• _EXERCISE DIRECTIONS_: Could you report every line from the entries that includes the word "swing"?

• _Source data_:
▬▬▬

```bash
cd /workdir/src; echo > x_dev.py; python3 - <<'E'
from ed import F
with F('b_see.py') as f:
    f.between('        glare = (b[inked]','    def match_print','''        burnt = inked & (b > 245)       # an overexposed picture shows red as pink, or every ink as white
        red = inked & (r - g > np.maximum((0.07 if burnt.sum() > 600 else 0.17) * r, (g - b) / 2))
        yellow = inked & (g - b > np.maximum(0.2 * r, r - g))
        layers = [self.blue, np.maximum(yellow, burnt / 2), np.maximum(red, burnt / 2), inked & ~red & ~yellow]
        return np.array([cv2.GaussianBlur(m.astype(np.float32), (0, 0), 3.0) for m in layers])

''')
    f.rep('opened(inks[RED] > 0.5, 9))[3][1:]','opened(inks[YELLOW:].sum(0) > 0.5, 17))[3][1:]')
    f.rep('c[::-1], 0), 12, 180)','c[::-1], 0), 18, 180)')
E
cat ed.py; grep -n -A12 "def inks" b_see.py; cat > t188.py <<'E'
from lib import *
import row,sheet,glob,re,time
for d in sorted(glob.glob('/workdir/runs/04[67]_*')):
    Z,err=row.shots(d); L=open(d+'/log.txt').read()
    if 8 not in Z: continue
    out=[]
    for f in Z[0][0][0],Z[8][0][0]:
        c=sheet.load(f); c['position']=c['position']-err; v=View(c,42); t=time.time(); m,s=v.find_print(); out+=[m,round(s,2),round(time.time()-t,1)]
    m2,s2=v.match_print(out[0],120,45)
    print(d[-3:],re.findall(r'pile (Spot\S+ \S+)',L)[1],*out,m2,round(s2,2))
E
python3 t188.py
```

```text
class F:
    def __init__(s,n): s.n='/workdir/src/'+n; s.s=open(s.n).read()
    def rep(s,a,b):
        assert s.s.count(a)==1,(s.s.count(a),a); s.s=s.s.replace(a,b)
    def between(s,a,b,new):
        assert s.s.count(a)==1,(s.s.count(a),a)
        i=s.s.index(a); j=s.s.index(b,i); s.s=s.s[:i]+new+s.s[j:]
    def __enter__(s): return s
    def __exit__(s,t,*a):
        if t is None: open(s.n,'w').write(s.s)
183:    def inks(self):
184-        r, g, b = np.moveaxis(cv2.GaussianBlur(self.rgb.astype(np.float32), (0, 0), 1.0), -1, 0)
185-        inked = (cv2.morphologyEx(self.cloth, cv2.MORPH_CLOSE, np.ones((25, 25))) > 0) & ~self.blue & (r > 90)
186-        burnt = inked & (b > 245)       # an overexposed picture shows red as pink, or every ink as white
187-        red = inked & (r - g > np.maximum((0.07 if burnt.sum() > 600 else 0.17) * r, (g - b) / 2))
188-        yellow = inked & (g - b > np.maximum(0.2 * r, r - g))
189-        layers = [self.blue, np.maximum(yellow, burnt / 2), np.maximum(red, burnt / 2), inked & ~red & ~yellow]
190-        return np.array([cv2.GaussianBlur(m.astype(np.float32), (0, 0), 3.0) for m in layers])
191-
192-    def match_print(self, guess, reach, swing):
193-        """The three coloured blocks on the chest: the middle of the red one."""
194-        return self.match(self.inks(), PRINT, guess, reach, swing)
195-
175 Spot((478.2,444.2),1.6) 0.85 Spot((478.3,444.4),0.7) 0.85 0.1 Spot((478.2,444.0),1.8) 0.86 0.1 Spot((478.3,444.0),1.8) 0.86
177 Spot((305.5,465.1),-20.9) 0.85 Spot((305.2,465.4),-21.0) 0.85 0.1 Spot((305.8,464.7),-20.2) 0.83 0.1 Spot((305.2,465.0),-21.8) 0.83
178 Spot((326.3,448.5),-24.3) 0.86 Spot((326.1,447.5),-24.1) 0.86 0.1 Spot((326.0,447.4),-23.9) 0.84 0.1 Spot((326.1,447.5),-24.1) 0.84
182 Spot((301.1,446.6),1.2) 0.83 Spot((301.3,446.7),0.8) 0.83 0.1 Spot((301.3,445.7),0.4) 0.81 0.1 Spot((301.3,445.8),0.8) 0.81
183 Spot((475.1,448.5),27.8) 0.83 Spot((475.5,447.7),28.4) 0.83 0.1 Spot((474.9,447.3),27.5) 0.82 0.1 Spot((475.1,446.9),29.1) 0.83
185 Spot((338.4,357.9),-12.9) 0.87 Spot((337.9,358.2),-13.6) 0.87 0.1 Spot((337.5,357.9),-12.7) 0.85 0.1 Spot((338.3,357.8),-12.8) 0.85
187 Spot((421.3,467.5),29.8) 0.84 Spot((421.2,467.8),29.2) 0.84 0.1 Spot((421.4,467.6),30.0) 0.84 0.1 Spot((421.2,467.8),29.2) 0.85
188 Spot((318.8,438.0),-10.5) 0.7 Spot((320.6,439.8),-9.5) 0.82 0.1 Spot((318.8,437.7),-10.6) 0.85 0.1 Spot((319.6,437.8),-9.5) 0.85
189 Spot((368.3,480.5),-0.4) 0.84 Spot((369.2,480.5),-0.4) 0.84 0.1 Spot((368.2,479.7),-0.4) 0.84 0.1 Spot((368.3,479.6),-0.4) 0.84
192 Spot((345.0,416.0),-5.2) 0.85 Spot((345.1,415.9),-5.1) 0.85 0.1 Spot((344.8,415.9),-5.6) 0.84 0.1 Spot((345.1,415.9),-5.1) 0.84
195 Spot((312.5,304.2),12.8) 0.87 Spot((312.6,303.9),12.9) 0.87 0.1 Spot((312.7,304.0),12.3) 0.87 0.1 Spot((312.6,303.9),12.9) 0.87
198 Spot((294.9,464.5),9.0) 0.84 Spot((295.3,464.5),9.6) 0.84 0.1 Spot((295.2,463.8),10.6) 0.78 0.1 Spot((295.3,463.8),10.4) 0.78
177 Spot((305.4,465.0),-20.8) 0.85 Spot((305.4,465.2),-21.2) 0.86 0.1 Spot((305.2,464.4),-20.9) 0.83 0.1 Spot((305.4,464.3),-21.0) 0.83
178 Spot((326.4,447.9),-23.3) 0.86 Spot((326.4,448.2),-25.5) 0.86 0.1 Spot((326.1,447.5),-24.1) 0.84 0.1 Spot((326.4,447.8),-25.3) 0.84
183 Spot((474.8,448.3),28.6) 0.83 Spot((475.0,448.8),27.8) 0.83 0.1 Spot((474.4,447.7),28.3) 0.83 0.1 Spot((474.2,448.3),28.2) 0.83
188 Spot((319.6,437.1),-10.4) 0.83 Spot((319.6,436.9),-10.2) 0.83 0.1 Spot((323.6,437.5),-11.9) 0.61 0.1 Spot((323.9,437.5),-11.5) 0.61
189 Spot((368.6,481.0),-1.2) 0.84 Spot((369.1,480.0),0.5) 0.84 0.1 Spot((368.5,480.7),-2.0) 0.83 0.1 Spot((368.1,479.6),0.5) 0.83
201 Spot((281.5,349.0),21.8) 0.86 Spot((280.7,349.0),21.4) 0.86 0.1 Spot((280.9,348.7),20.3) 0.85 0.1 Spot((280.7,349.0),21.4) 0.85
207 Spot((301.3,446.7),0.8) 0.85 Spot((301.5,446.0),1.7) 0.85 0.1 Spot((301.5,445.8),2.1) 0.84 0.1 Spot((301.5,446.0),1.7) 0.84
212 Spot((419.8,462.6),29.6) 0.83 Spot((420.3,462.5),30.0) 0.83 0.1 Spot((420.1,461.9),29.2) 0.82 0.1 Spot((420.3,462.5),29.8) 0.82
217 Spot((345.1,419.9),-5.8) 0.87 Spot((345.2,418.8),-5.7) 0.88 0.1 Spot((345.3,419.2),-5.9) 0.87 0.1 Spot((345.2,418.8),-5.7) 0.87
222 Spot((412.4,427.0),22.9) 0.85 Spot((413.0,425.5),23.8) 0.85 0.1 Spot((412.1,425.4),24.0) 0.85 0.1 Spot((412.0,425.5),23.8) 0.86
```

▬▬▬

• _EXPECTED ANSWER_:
192-    def match_print(self, guess, reach, swing):
194-        return self.match(self.inks(), PRINT, guess, reach, swing)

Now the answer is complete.